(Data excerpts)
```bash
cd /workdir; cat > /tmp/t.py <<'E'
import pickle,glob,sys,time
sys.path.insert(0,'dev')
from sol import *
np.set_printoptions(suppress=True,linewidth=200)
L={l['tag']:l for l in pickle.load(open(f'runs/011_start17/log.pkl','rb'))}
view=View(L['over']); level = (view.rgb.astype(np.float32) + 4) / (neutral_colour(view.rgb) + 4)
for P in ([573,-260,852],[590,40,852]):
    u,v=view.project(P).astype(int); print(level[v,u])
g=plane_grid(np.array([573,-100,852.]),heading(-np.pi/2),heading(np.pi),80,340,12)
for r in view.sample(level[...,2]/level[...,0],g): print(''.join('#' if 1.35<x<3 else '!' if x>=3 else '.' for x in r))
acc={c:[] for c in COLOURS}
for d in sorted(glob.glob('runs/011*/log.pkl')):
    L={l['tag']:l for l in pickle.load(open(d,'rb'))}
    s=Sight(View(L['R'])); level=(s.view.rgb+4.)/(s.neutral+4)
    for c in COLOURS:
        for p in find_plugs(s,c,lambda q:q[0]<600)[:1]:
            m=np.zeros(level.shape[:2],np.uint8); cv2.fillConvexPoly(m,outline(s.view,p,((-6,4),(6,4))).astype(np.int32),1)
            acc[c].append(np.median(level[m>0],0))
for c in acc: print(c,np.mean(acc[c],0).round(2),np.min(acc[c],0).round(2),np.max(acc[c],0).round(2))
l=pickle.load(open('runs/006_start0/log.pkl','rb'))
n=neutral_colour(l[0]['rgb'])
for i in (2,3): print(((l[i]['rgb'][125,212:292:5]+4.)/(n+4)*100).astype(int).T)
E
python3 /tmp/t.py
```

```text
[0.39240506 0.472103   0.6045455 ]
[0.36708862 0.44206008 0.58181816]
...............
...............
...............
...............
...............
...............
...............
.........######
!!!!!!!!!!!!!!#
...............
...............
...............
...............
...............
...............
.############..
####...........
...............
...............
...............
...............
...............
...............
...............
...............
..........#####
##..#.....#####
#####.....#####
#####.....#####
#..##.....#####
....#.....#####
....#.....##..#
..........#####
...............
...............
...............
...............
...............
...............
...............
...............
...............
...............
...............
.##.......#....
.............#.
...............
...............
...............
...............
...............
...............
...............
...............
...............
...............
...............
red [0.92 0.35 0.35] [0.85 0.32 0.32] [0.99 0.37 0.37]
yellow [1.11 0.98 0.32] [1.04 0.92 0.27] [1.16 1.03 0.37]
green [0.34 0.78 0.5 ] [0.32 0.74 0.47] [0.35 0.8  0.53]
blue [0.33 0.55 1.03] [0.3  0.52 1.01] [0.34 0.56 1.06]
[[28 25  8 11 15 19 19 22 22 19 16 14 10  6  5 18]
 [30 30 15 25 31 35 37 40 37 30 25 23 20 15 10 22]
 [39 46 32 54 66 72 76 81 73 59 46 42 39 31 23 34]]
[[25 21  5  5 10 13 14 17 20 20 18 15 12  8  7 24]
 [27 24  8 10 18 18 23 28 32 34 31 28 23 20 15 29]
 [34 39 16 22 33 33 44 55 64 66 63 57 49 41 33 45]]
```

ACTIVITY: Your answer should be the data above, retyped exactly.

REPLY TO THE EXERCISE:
```bash
cd /workdir; cat > /tmp/t.py <<'E'
import pickle,glob,sys,time
sys.path.insert(0,'dev')
from sol import *
np.set_printoptions(suppress=True,linewidth=200)
L={l['tag']:l for l in pickle.load(open(f'runs/011_start17/log.pkl','rb'))}
view=View(L['over']); level = (view.rgb.astype(np.float32) + 4) / (neutral_colour(view.rgb) + 4)
for P in ([573,-260,852],[590,40,852]):
    u,v=view.project(P).astype(int); print(level[v,u])
g=plane_grid(np.array([573,-100,852.]),heading(-np.pi/2),heading(np.pi),80,340,12)
for r in view.sample(level[...,2]/level[...,0],g): print(''.join('#' if 1.35<x<3 else '!' if x>=3 else '.' for x in r))
acc={c:[] for c in COLOURS}
for d in sorted(glob.glob('runs/011*/log.pkl')):
    L={l['tag']:l for l in pickle.load(open(d,'rb'))}
    s=Sight(View(L['R'])); level=(s.view.rgb+4.)/(s.neutral+4)
    for c in COLOURS:
        for p in find_plugs(s,c,lambda q:q[0]<600)[:1]:
            m=np.zeros(level.shape[:2],np.uint8); cv2.fillConvexPoly(m,outline(s.view,p,((-6,4),(6,4))).astype(np.int32),1)
            acc[c].append(np.median(level[m>0],0))
for c in acc: print(c,np.mean(acc[c],0).round(2),np.min(acc[c],0).round(2),np.max(acc[c],0).round(2))
l=pickle.load(open('runs/006_start0/log.pkl','rb'))
n=neutral_colour(l[0]['rgb'])
for i in (2,3): print(((l[i]['rgb'][125,212:292:5]+4.)/(n+4)*100).astype(int).T)
E
python3 /tmp/t.py
```

```text
[0.39240506 0.472103   0.6045455 ]
[0.36708862 0.44206008 0.58181816]
...............
...............
...............
...............
...............
...............
...............
.........######
!!!!!!!!!!!!!!#
...............
...............
...............
...............
...............
...............
.############..
####...........
...............
...............
...............
...............
...............
...............
...............
...............
..........#####
##..#.....#####
#####.....#####
#####.....#####
#..##.....#####
....#.....#####
....#.....##..#
..........#####
...............
...............
...............
...............
...............
...............
...............
...............
...............
...............
...............
.##.......#....
.............#.
...............
...............
...............
...............
...............
...............
...............
...............
...............
...............
...............
red [0.92 0.35 0.35] [0.85 0.32 0.32] [0.99 0.37 0.37]
yellow [1.11 0.98 0.32] [1.04 0.92 0.27] [1.16 1.03 0.37]
green [0.34 0.78 0.5 ] [0.32 0.74 0.47] [0.35 0.8  0.53]
blue [0.33 0.55 1.03] [0.3  0.52 1.01] [0.34 0.56 1.06]
[[28 25  8 11 15 19 19 22 22 19 16 14 10  6  5 18]
 [30 30 15 25 31 35 37 40 37 30 25 23 20 15 10 22]
 [39 46 32 54 66 72 76 81 73 59 46 42 39 31 23 34]]
[[25 21  5  5 10 13 14 17 20 20 18 15 12  8  7 24]
 [27 24  8 10 18 18 23 28 32 34 31 28 23 20 15 29]
 [34 39 16 22 33 33 44 55 64 66 63 57 49 41 33 45]]
```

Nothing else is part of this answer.